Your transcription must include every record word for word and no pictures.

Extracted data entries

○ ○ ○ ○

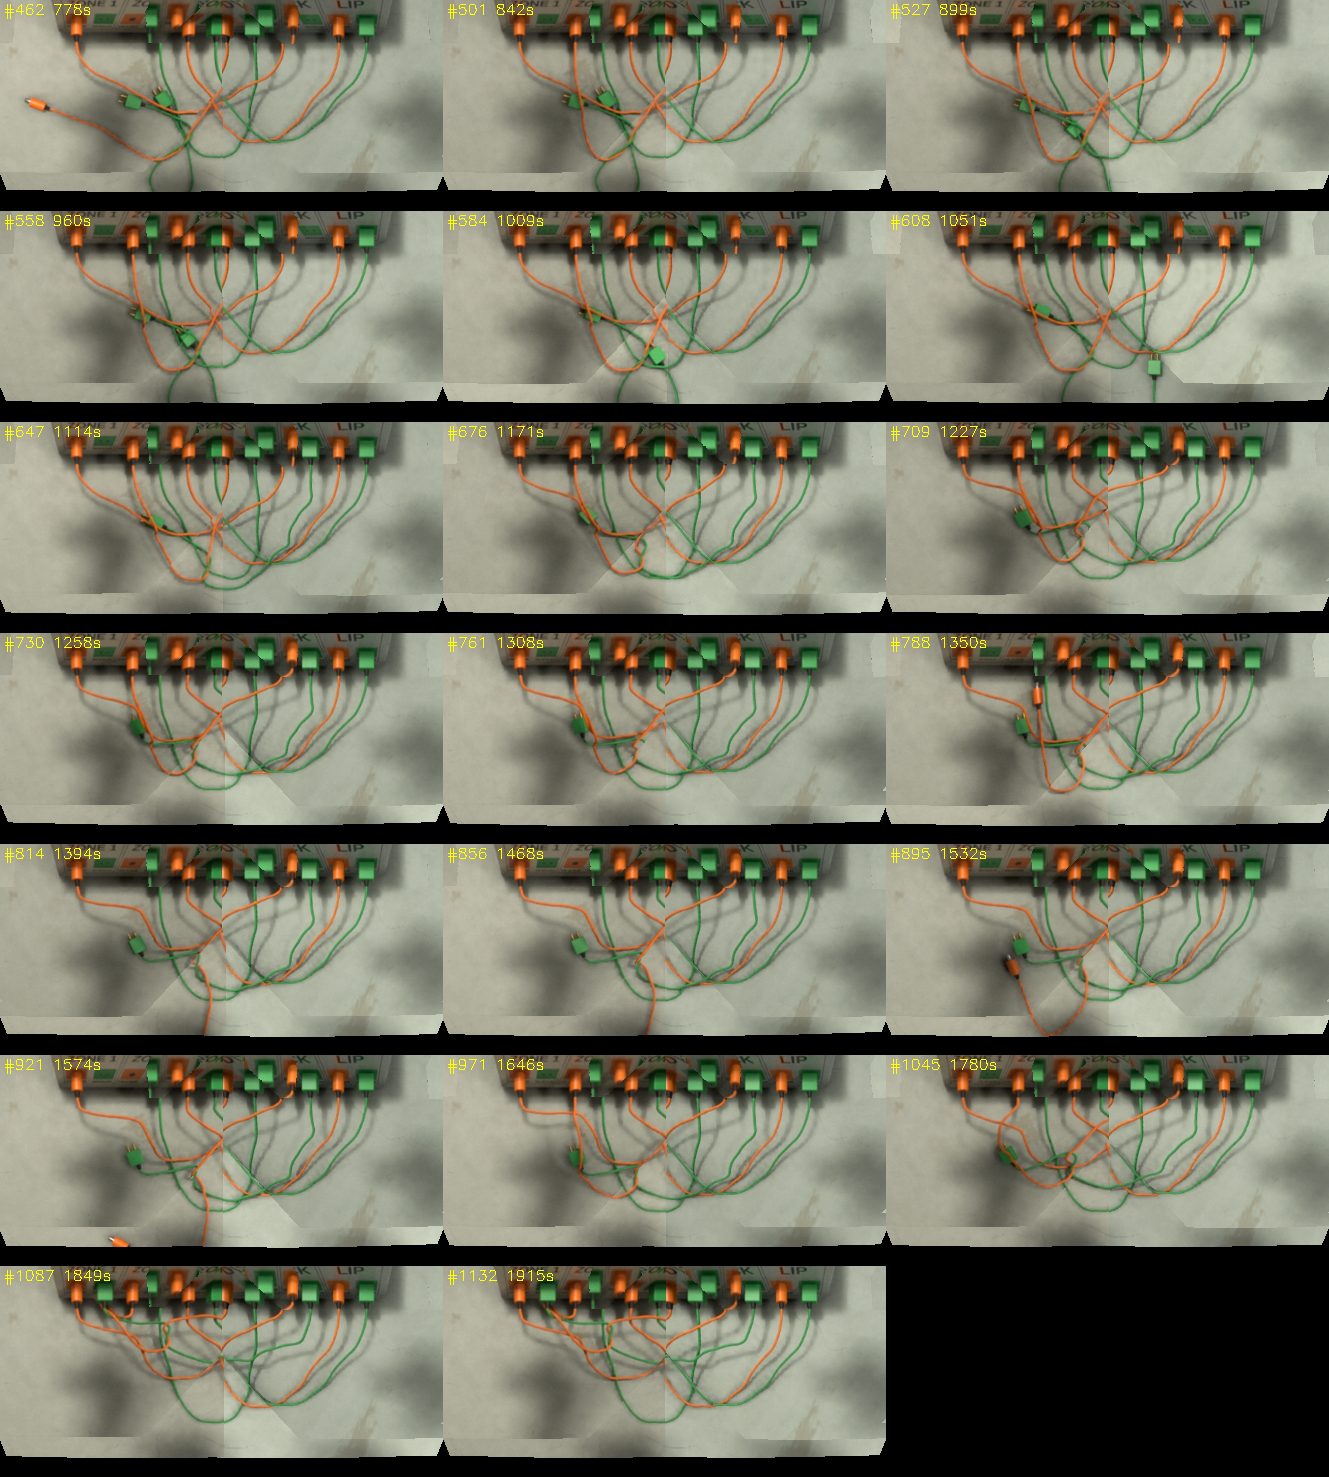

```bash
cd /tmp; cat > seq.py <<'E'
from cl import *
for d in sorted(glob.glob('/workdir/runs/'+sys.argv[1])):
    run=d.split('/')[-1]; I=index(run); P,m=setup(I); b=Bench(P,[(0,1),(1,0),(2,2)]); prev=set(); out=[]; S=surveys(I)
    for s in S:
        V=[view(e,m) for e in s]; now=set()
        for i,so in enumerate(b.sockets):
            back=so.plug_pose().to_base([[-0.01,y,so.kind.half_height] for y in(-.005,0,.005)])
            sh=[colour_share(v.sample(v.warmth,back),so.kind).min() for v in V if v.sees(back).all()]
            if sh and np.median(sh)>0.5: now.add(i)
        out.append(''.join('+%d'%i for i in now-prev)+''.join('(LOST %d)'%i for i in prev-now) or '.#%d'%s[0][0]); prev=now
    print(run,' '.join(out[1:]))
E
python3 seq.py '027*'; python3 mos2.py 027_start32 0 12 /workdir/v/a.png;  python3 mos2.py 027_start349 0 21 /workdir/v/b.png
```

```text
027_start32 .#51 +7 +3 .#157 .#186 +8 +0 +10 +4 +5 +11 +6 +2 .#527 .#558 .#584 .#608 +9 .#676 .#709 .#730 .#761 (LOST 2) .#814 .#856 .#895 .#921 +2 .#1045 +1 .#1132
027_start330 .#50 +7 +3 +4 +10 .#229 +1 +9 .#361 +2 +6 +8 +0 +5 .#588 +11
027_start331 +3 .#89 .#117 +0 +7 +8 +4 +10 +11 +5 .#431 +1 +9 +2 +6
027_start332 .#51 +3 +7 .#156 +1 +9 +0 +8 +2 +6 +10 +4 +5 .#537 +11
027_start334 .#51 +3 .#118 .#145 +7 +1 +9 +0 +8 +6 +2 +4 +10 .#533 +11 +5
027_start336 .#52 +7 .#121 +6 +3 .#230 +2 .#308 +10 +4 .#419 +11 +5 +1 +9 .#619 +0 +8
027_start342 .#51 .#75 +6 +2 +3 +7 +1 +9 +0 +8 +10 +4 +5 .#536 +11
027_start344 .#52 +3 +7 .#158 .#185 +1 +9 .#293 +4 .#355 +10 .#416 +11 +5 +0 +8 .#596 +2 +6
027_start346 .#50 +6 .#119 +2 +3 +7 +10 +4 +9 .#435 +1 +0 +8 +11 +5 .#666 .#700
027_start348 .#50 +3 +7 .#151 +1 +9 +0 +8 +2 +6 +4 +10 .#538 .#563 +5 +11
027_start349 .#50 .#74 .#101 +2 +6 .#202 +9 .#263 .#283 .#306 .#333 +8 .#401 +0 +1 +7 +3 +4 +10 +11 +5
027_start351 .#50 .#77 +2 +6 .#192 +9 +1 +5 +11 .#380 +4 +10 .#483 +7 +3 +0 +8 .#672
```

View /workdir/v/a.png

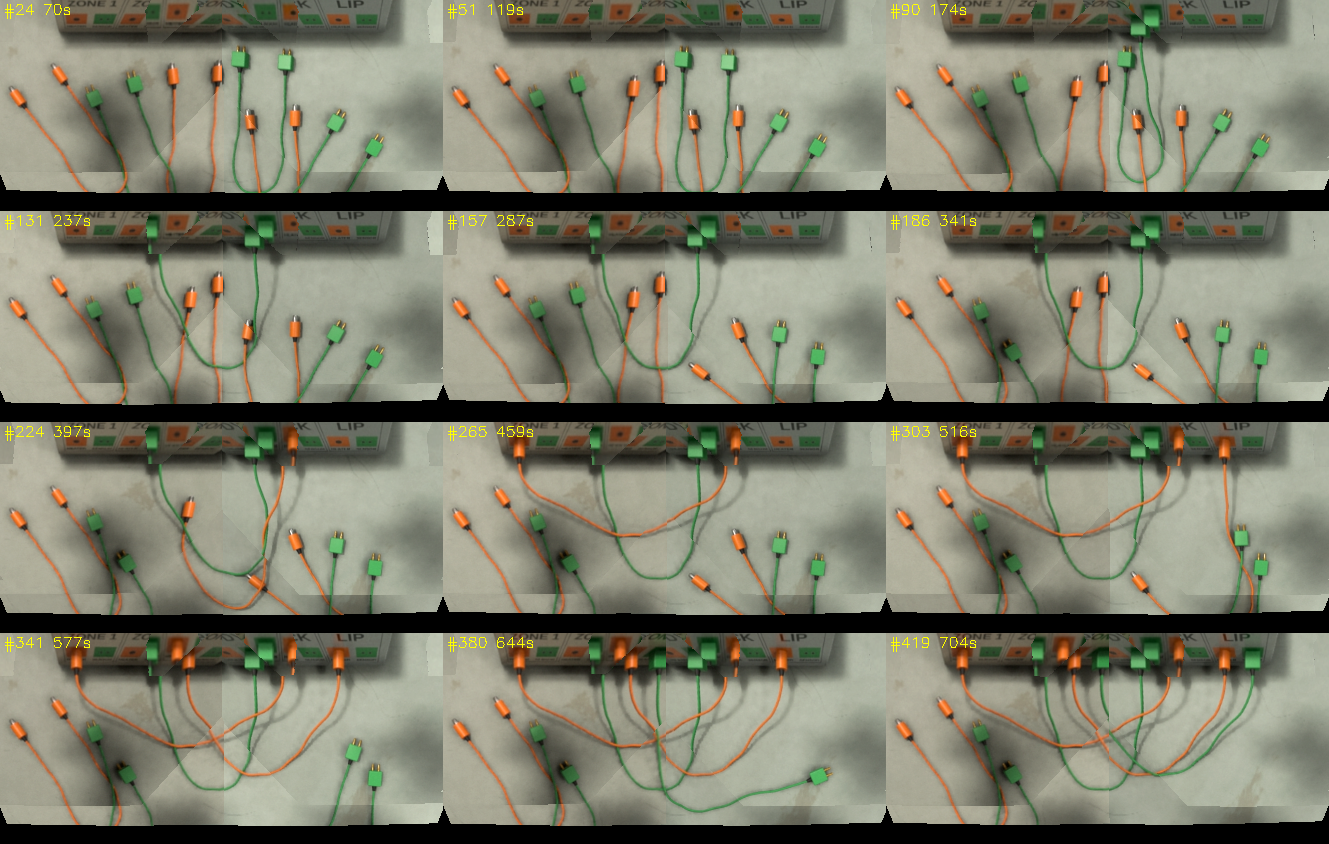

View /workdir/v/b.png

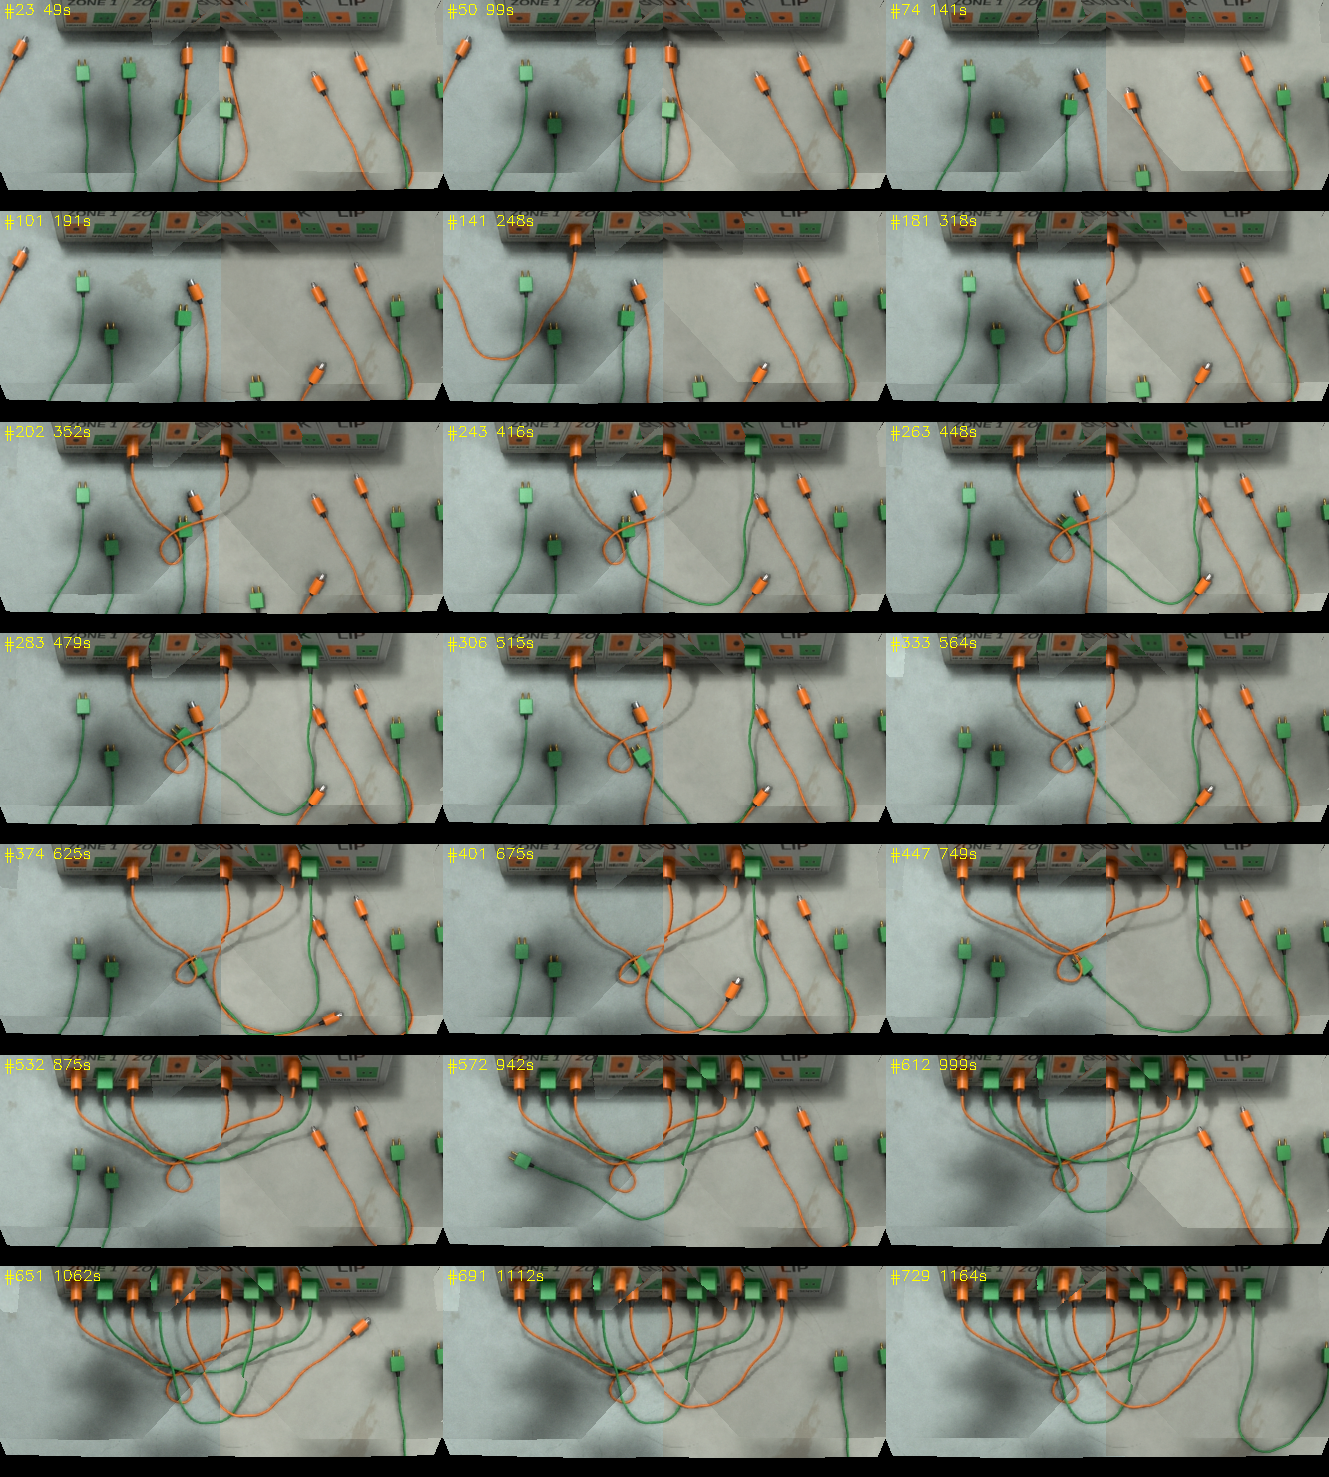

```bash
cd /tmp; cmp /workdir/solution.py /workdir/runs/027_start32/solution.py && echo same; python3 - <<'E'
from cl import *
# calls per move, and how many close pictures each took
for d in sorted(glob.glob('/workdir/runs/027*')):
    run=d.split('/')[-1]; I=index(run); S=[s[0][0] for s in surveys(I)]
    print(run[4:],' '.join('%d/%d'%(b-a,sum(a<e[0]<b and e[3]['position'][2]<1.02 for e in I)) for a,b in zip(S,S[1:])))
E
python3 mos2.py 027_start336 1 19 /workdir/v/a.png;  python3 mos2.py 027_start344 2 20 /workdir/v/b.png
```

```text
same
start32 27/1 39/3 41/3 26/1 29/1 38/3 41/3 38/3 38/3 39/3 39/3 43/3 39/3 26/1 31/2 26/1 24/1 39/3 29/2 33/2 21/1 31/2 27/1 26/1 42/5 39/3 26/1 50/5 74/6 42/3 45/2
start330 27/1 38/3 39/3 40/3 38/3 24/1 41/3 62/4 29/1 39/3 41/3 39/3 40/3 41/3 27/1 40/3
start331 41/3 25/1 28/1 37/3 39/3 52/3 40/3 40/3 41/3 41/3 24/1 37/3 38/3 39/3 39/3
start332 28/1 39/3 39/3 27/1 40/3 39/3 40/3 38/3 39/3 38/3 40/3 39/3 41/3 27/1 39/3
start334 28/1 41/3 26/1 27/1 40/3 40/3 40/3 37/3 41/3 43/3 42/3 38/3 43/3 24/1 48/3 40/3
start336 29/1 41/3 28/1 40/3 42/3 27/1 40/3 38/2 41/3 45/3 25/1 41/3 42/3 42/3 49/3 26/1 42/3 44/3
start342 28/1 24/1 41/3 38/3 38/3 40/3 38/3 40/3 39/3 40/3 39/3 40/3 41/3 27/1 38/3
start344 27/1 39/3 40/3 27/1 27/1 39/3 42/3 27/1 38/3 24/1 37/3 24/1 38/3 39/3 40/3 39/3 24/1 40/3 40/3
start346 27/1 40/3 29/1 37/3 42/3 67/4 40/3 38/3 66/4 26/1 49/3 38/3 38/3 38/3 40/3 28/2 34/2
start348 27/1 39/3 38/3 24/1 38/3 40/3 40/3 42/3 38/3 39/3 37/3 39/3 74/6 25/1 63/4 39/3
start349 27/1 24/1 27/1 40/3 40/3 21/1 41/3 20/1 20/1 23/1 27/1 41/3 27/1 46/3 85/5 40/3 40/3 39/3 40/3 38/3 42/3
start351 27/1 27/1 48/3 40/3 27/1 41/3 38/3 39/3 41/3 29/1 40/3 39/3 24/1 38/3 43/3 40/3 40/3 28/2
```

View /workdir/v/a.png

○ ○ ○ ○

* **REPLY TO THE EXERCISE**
```bash
cd /tmp; cat > seq.py <<'E'
from cl import *
for d in sorted(glob.glob('/workdir/runs/'+sys.argv[1])):
    run=d.split('/')[-1]; I=index(run); P,m=setup(I); b=Bench(P,[(0,1),(1,0),(2,2)]); prev=set(); out=[]; S=surveys(I)
    for s in S:
        V=[view(e,m) for e in s]; now=set()
        for i,so in enumerate(b.sockets):
            back=so.plug_pose().to_base([[-0.01,y,so.kind.half_height] for y in(-.005,0,.005)])
            sh=[colour_share(v.sample(v.warmth,back),so.kind).min() for v in V if v.sees(back).all()]
            if sh and np.median(sh)>0.5: now.add(i)
        out.append(''.join('+%d'%i for i in now-prev)+''.join('(LOST %d)'%i for i in prev-now) or '.#%d'%s[0][0]); prev=now
    print(run,' '.join(out[1:]))
E
python3 seq.py '027*'; python3 mos2.py 027_start32 0 12 /workdir/v/a.png;  python3 mos2.py 027_start349 0 21 /workdir/v/b.png
```

```text
027_start32 .#51 +7 +3 .#157 .#186 +8 +0 +10 +4 +5 +11 +6 +2 .#527 .#558 .#584 .#608 +9 .#676 .#709 .#730 .#761 (LOST 2) .#814 .#856 .#895 .#921 +2 .#1045 +1 .#1132
027_start330 .#50 +7 +3 +4 +10 .#229 +1 +9 .#361 +2 +6 +8 +0 +5 .#588 +11
027_start331 +3 .#89 .#117 +0 +7 +8 +4 +10 +11 +5 .#431 +1 +9 +2 +6
027_start332 .#51 +3 +7 .#156 +1 +9 +0 +8 +2 +6 +10 +4 +5 .#537 +11
027_start334 .#51 +3 .#118 .#145 +7 +1 +9 +0 +8 +6 +2 +4 +10 .#533 +11 +5
027_start336 .#52 +7 .#121 +6 +3 .#230 +2 .#308 +10 +4 .#419 +11 +5 +1 +9 .#619 +0 +8
027_start342 .#51 .#75 +6 +2 +3 +7 +1 +9 +0 +8 +10 +4 +5 .#536 +11
027_start344 .#52 +3 +7 .#158 .#185 +1 +9 .#293 +4 .#355 +10 .#416 +11 +5 +0 +8 .#596 +2 +6
027_start346 .#50 +6 .#119 +2 +3 +7 +10 +4 +9 .#435 +1 +0 +8 +11 +5 .#666 .#700
027_start348 .#50 +3 +7 .#151 +1 +9 +0 +8 +2 +6 +4 +10 .#538 .#563 +5 +11
027_start349 .#50 .#74 .#101 +2 +6 .#202 +9 .#263 .#283 .#306 .#333 +8 .#401 +0 +1 +7 +3 +4 +10 +11 +5
027_start351 .#50 .#77 +2 +6 .#192 +9 +1 +5 +11 .#380 +4 +10 .#483 +7 +3 +0 +8 .#672
```

View /workdir/v/a.png


View /workdir/v/b.png


```bash
cd /tmp; cmp /workdir/solution.py /workdir/runs/027_start32/solution.py && echo same; python3 - <<'E'
from cl import *
# calls per move, and how many close pictures each took
for d in sorted(glob.glob('/workdir/runs/027*')):
    run=d.split('/')[-1]; I=index(run); S=[s[0][0] for s in surveys(I)]
    print(run[4:],' '.join('%d/%d'%(b-a,sum(a<e[0]<b and e[3]['position'][2]<1.02 for e in I)) for a,b in zip(S,S[1:])))
E
python3 mos2.py 027_start336 1 19 /workdir/v/a.png;  python3 mos2.py 027_start344 2 20 /workdir/v/b.png
```

```text
same
start32 27/1 39/3 41/3 26/1 29/1 38/3 41/3 38/3 38/3 39/3 39/3 43/3 39/3 26/1 31/2 26/1 24/1 39/3 29/2 33/2 21/1 31/2 27/1 26/1 42/5 39/3 26/1 50/5 74/6 42/3 45/2
start330 27/1 38/3 39/3 40/3 38/3 24/1 41/3 62/4 29/1 39/3 41/3 39/3 40/3 41/3 27/1 40/3
start331 41/3 25/1 28/1 37/3 39/3 52/3 40/3 40/3 41/3 41/3 24/1 37/3 38/3 39/3 39/3
start332 28/1 39/3 39/3 27/1 40/3 39/3 40/3 38/3 39/3 38/3 40/3 39/3 41/3 27/1 39/3
start334 28/1 41/3 26/1 27/1 40/3 40/3 40/3 37/3 41/3 43/3 42/3 38/3 43/3 24/1 48/3 40/3
start336 29/1 41/3 28/1 40/3 42/3 27/1 40/3 38/2 41/3 45/3 25/1 41/3 42/3 42/3 49/3 26/1 42/3 44/3
start342 28/1 24/1 41/3 38/3 38/3 40/3 38/3 40/3 39/3 40/3 39/3 40/3 41/3 27/1 38/3
start344 27/1 39/3 40/3 27/1 27/1 39/3 42/3 27/1 38/3 24/1 37/3 24/1 38/3 39/3 40/3 39/3 24/1 40/3 40/3
start346 27/1 40/3 29/1 37/3 42/3 67/4 40/3 38/3 66/4 26/1 49/3 38/3 38/3 38/3 40/3 28/2 34/2
start348 27/1 39/3 38/3 24/1 38/3 40/3 40/3 42/3 38/3 39/3 37/3 39/3 74/6 25/1 63/4 39/3
start349 27/1 24/1 27/1 40/3 40/3 21/1 41/3 20/1 20/1 23/1 27/1 41/3 27/1 46/3 85/5 40/3 40/3 39/3 40/3 38/3 42/3
start351 27/1 27/1 48/3 40/3 27/1 41/3 38/3 39/3 41/3 29/1 40/3 39/3 24/1 38/3 43/3 40/3 40/3 28/2
```

View /workdir/v/a.png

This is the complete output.